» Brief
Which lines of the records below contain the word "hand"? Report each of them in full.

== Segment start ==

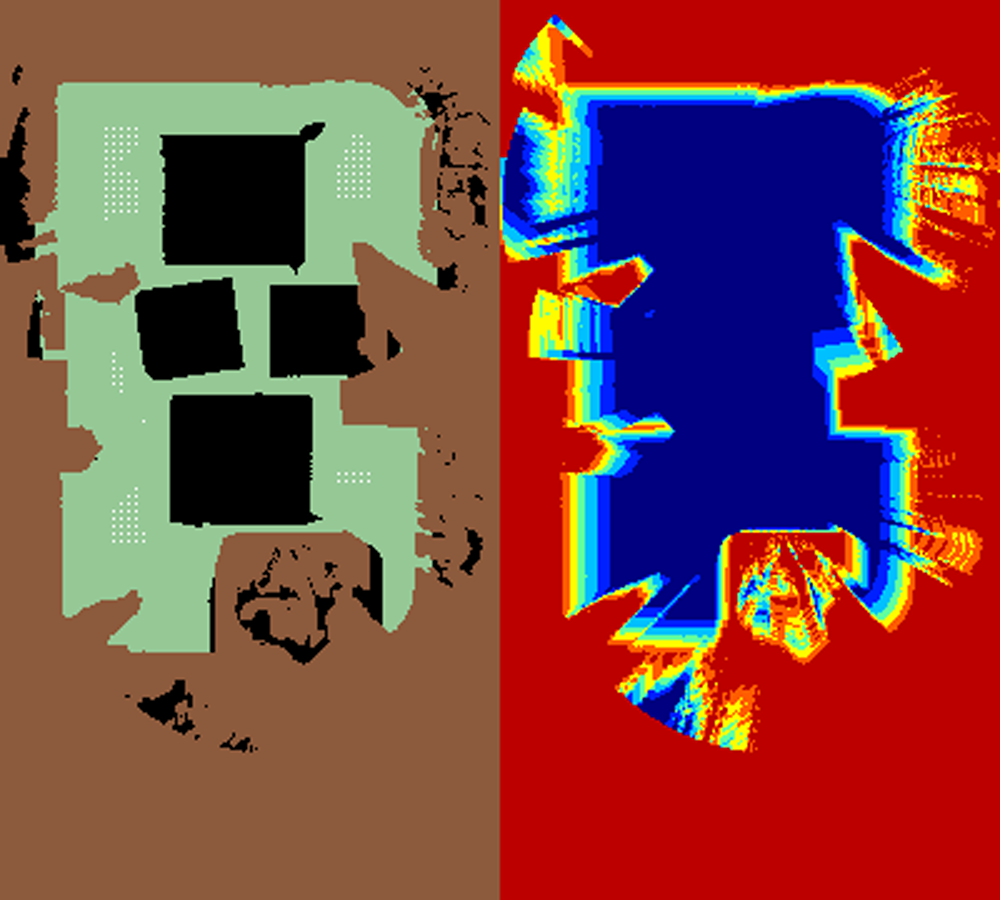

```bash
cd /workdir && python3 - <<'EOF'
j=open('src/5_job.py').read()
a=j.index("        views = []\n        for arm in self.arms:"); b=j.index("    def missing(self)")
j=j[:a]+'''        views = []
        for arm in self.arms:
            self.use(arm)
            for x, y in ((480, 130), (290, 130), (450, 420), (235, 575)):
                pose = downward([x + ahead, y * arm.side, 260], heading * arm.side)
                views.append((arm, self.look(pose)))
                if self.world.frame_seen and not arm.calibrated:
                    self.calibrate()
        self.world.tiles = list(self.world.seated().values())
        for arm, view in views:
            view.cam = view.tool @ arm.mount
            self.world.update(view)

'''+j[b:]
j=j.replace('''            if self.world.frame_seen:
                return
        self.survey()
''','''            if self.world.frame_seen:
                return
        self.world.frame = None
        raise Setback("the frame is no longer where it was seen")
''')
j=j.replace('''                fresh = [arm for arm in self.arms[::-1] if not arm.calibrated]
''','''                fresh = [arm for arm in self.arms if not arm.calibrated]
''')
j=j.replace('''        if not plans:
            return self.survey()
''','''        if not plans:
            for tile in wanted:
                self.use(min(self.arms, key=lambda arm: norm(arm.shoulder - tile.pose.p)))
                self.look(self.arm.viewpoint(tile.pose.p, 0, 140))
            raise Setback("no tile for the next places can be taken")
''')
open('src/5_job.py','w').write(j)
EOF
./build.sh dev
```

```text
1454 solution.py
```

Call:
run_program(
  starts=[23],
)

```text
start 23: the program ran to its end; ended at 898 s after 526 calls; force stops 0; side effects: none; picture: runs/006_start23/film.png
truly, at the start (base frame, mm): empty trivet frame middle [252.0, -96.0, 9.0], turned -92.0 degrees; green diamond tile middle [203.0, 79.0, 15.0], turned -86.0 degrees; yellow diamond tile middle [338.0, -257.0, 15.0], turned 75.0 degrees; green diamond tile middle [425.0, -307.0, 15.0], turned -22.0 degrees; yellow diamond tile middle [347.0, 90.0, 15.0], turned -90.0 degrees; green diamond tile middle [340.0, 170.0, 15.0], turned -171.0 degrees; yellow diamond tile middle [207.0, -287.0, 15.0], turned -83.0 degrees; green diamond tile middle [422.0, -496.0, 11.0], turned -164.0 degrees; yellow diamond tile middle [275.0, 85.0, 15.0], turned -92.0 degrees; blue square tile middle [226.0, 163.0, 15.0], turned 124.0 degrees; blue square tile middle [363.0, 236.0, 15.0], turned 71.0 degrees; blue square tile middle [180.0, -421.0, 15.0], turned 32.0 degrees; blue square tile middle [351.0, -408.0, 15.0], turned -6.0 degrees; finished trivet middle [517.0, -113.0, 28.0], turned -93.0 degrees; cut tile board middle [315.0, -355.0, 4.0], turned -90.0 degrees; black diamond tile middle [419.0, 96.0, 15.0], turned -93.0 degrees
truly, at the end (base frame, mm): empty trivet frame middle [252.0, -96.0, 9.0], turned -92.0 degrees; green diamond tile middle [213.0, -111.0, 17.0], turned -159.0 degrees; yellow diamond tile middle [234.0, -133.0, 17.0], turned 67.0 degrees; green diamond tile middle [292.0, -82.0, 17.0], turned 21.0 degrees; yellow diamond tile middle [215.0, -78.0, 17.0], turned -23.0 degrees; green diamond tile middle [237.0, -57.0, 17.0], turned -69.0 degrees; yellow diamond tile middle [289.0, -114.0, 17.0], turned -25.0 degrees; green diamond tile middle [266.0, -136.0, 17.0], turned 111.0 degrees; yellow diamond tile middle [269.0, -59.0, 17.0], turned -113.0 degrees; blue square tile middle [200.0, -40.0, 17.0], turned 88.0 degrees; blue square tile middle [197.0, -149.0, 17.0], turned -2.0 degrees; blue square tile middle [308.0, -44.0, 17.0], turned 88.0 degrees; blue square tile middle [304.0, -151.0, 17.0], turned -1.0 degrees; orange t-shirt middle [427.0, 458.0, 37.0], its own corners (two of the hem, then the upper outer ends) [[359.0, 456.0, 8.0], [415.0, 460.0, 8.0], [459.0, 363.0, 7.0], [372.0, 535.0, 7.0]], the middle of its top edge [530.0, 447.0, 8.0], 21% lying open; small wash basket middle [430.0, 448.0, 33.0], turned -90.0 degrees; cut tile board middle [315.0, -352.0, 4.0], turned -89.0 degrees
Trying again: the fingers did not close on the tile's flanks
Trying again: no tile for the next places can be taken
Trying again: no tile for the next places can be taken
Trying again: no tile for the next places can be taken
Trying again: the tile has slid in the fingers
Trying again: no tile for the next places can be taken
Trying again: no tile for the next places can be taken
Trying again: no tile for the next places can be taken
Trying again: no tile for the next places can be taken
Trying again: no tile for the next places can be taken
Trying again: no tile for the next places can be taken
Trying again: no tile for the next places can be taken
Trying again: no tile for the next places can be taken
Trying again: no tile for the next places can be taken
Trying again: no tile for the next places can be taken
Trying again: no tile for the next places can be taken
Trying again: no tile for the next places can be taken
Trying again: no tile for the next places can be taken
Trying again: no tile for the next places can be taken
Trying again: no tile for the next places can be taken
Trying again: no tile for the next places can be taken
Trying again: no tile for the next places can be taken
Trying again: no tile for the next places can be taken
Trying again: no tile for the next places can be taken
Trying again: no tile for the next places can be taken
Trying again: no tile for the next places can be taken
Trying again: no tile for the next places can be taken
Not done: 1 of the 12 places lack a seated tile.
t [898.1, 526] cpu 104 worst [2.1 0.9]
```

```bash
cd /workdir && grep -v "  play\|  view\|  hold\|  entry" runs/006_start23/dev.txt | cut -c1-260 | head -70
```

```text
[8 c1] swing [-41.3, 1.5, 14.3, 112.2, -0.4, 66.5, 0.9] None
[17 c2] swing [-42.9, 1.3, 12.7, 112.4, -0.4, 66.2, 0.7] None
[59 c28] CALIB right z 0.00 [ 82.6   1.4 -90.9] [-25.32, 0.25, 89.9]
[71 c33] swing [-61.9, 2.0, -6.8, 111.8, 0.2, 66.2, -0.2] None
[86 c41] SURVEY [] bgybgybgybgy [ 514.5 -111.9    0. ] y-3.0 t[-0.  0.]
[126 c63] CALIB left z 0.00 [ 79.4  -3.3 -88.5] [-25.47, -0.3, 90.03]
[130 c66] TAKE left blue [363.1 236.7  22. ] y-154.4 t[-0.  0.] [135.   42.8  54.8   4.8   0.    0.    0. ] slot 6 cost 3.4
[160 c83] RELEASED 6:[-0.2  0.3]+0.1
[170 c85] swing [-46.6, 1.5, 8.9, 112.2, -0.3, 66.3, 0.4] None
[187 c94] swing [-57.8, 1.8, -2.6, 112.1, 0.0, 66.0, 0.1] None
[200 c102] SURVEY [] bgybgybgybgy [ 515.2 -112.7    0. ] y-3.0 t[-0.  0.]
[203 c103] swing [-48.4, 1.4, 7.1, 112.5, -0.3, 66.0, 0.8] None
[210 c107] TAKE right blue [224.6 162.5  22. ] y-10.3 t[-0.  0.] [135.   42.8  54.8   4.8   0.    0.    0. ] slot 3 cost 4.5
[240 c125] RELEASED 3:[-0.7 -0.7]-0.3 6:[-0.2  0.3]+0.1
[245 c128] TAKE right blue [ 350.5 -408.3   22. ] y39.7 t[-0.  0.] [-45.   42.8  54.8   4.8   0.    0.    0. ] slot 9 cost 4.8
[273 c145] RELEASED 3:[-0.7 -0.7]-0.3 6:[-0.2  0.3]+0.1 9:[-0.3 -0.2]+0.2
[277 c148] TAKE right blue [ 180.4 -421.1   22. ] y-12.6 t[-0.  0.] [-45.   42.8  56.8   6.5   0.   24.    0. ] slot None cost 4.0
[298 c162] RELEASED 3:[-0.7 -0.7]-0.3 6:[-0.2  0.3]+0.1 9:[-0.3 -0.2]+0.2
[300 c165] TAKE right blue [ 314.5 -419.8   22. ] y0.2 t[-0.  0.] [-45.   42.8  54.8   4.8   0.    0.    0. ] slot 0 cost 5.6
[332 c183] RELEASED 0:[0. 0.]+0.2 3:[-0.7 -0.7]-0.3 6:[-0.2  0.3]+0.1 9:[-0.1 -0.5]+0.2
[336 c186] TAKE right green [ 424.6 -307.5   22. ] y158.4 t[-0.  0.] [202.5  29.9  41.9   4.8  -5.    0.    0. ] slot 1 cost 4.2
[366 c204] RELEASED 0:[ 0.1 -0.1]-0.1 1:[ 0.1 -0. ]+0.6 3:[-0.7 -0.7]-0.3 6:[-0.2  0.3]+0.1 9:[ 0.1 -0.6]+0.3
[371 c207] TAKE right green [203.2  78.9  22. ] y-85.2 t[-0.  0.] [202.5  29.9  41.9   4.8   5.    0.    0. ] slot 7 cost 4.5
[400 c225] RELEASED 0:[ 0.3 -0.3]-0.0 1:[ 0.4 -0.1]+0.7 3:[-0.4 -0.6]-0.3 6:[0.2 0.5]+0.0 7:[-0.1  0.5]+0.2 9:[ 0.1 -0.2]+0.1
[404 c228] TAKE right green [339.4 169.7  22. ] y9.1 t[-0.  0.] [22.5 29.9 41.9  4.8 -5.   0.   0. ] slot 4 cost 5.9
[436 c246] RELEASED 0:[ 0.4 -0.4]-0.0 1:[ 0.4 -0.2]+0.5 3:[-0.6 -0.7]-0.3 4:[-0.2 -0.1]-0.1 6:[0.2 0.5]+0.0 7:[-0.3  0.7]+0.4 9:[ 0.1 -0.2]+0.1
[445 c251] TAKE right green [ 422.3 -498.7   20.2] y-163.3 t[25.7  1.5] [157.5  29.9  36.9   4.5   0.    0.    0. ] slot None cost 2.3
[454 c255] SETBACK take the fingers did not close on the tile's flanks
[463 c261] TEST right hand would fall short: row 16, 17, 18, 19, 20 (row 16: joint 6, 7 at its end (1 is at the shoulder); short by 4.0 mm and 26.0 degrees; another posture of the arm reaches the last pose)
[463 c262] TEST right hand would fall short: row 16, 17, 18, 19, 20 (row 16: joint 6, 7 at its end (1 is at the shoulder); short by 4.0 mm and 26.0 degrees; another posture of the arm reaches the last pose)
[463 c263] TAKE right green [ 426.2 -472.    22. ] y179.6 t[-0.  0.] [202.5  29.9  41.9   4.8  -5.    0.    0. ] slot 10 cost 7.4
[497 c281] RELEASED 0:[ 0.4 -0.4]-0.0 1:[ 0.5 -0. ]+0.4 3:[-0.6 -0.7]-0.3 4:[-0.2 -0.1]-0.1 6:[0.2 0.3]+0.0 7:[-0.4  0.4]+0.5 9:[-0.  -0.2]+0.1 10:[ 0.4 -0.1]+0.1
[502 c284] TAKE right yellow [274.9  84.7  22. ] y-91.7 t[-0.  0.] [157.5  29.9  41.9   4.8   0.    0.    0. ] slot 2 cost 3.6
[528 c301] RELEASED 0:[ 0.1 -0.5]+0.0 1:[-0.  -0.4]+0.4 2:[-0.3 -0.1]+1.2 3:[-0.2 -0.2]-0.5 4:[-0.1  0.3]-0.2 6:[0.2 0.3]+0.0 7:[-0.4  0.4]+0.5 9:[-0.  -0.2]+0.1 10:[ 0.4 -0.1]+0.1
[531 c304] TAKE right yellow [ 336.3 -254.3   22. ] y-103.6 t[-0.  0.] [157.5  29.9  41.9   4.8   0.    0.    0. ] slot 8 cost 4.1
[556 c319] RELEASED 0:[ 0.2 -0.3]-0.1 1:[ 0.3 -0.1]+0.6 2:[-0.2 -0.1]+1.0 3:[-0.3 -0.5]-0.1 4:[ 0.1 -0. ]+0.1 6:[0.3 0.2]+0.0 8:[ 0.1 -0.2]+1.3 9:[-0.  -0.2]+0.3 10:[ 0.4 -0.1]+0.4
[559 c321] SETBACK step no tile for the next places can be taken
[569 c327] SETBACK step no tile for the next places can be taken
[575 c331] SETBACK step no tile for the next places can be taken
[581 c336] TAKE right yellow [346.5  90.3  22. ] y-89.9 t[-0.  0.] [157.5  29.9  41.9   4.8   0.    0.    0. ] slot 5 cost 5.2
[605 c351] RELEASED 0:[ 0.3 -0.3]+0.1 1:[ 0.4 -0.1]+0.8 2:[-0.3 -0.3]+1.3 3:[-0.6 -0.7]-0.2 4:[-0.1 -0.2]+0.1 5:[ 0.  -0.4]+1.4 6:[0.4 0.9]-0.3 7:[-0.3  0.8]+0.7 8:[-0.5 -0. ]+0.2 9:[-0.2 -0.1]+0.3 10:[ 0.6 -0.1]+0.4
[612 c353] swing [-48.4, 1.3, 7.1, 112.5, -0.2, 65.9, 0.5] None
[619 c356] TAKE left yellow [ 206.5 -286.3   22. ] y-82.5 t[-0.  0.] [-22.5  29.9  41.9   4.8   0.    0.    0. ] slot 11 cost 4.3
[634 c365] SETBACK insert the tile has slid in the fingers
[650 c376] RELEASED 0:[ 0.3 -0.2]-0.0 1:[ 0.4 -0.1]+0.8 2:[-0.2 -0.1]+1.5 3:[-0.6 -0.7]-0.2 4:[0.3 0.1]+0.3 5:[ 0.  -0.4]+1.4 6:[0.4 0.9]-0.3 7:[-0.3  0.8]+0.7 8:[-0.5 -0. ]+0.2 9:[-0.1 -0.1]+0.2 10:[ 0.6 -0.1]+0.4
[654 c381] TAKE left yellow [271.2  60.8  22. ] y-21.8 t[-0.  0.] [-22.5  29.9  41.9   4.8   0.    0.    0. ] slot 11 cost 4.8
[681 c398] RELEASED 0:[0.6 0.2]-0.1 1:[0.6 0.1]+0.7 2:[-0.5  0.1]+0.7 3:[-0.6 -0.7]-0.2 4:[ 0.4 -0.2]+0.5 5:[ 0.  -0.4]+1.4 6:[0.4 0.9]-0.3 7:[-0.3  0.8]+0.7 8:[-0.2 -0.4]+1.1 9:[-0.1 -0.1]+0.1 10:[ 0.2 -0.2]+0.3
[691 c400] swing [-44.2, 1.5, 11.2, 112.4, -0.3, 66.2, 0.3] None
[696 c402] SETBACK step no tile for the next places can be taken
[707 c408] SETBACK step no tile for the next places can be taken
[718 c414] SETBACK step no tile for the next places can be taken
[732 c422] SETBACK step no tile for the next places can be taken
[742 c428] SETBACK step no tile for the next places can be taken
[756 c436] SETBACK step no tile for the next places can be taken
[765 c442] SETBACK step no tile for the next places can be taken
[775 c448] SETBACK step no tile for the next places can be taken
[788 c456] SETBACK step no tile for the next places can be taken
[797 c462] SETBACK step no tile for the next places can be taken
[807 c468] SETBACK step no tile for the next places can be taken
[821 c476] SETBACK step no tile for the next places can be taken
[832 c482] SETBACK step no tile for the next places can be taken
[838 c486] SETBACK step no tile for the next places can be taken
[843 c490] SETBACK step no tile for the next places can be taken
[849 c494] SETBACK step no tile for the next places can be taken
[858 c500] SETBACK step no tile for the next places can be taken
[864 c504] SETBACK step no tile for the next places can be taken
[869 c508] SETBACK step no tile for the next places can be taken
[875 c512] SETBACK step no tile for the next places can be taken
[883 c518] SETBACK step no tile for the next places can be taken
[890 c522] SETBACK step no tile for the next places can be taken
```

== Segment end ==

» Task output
[463 c261] TEST right hand would fall short: row 16, 17, 18, 19, 20 (row 16: joint 6, 7 at its end (1 is at the shoulder); short by 4.0 mm and 26.0 degrees; another posture of the arm reaches the last pose)
[463 c262] TEST right hand would fall short: row 16, 17, 18, 19, 20 (row 16: joint 6, 7 at its end (1 is at the shoulder); short by 4.0 mm and 26.0 degrees; another posture of the arm reaches the last pose)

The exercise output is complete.